There is the famous case of Dr. Kenealy, counsel for “The Claimant,” in the Tichborne Trial, who was disbarred by the Benchers of Grey’s Inn, and afterwards returned for Stoke-upon-Trent at a by-election in February 1875. He came to the Table alone. It is not clearly established whether he failed to find two Members who would accompany him as sponsors, or whether he wanted to put to the test a custom which, in his opinion, was no part of constitutional law. At any rate, the Speaker informed him that as he had not been introduced by two Members, in accordance with the ancient usage of the House—founded on a Standing Order dating from 1688—he could not be sworn in or take his seat. Kenealy was, therefore, obliged to withdraw from the House. No objection could be raised to Dr. Kenealy’s election. He produced the certificate of his return as Member for Stoke-upon-Trent. Everyone in the House knew that he was the person named in the official document. He laboured under no legal disability. Had he been returned at the General Election he could have taken, without question, the oath and his seat. But coming in at a by-election he was not allowed to do so solely because of his inability to comply with what, after all, in this age is but a mere ceremonial function. The position was, indeed, absurd. It was impossible that a duly elected representative of the people could be excluded from Parliament for so unsubstantial a cause. Accordingly, a special resolution, moved by Disraeli, who was then Prime Minister, was carried dispensing with the ancient introductory ceremony in the particular case of Dr. Kenealy. In the course of the discussion John Bright and another Member named Whalley intimated that they were willing to walk up the floor with Kenealy “out of deference,” as Bright put it, “to the will of a large constituency.” The Member for Stoke-upon-Trent once more came to the Table unaccompanied; the oath was administered to him and he signed the Roll—the sole instance of a departure from a custom observed since 1688. Kenealy then disappeared in the mass of Members among whom he could not count two friends. “He was in the House, but not of it,” said Joseph Cowen, speaking in 1881. He was effectually and completely boycotted.

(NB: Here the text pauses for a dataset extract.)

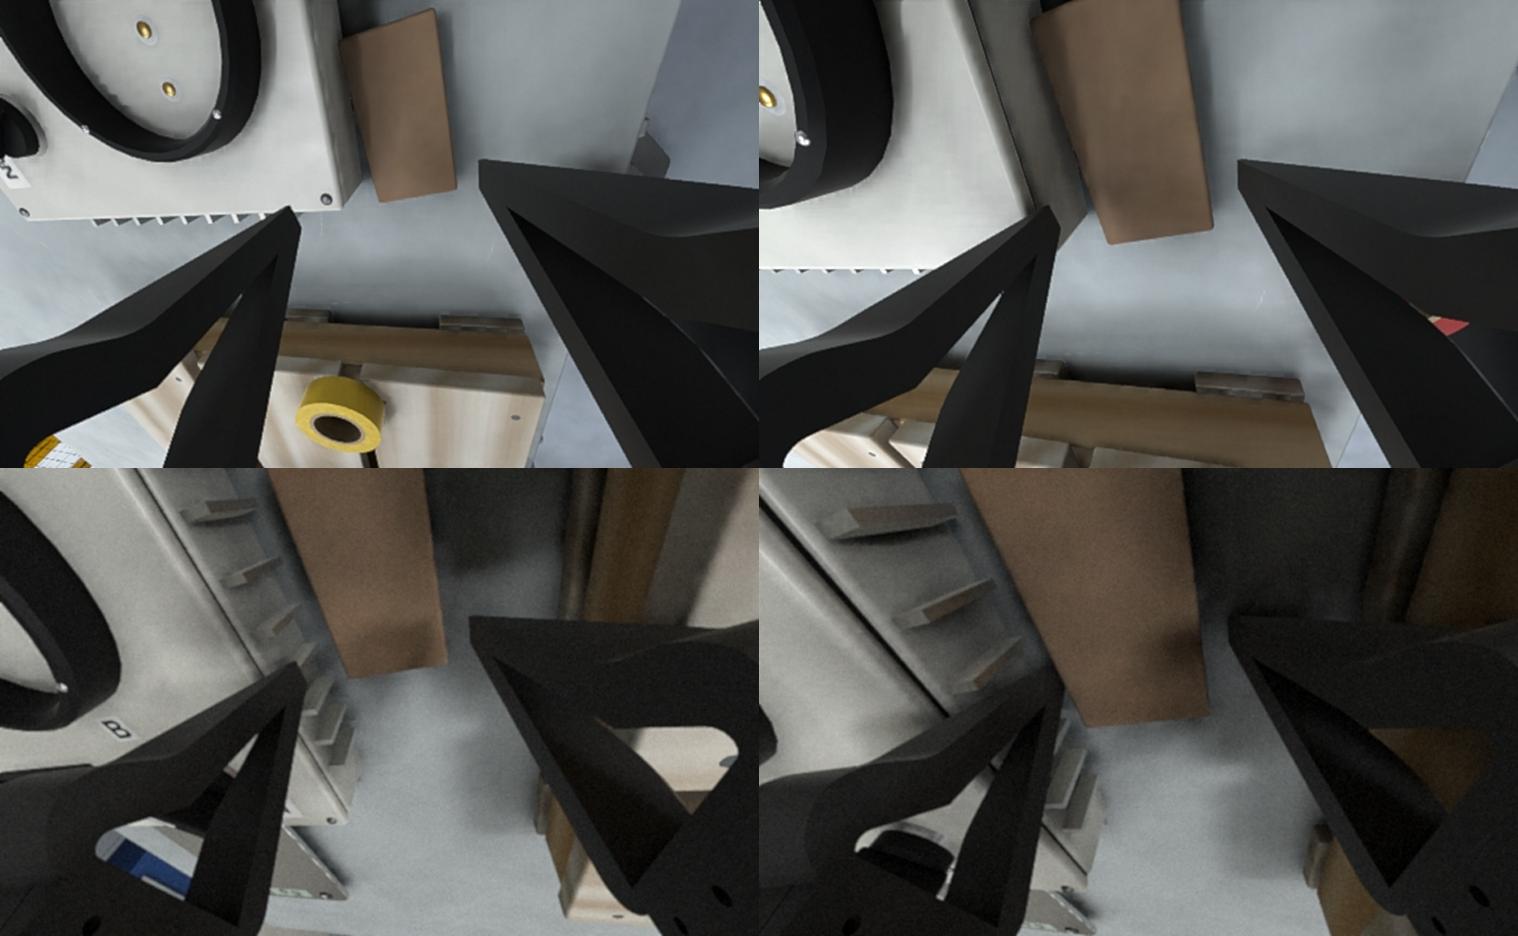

Sometimes the new M.P., returned at a by-election, forgets to bring to the Table the certificate of the return to the writ. This document, which is sent by the Clerk of the Crown to the Clerk of the House, is given to the new Member on application at the Vote Office, in the Lobby, just before the ceremony of initiation, and must be presented to the Clerk of the House at the Table as evidence that he is the person named in the return to the writ as having been duly elected, before the oath can be administered to him. As a rule, therefore, the new Member takes care that he has this indispensable official paper in his possession before he starts to walk, between his two sponsors, from the Bar to the Table. But Hardinge Giffard, afterwards Earl Halsbury and Lord Chancellor, when elected at a by-election in 1877, found on reaching the Table that the little blue document was missing. In his consternation he hurriedly turned out all the contents of his pockets, piling them upon the Table—letters, a purse, some loose coppers and silver, a bunch of keys, a briar-wood pipe—all sorts of things but the essential certificate. In this case the Speaker refused to accept any evidence—not even the testimony of identification by the two sponsors—but the Clerk of the Crown’s certificate that the man at the Table was the man that had been duly returned at the recent election for Launceston. The House, of course, was amused at the spectacle. Happily, one of the Whips who went in search of the missing return found it in the hat of the new Member, under the cross-bench below the Bar, where Hardinge Giffard had sat with his sponsors awaiting the time for the Speaker to make the customary announcement—“New Members desirous of taking their places will, please, come to the Table.”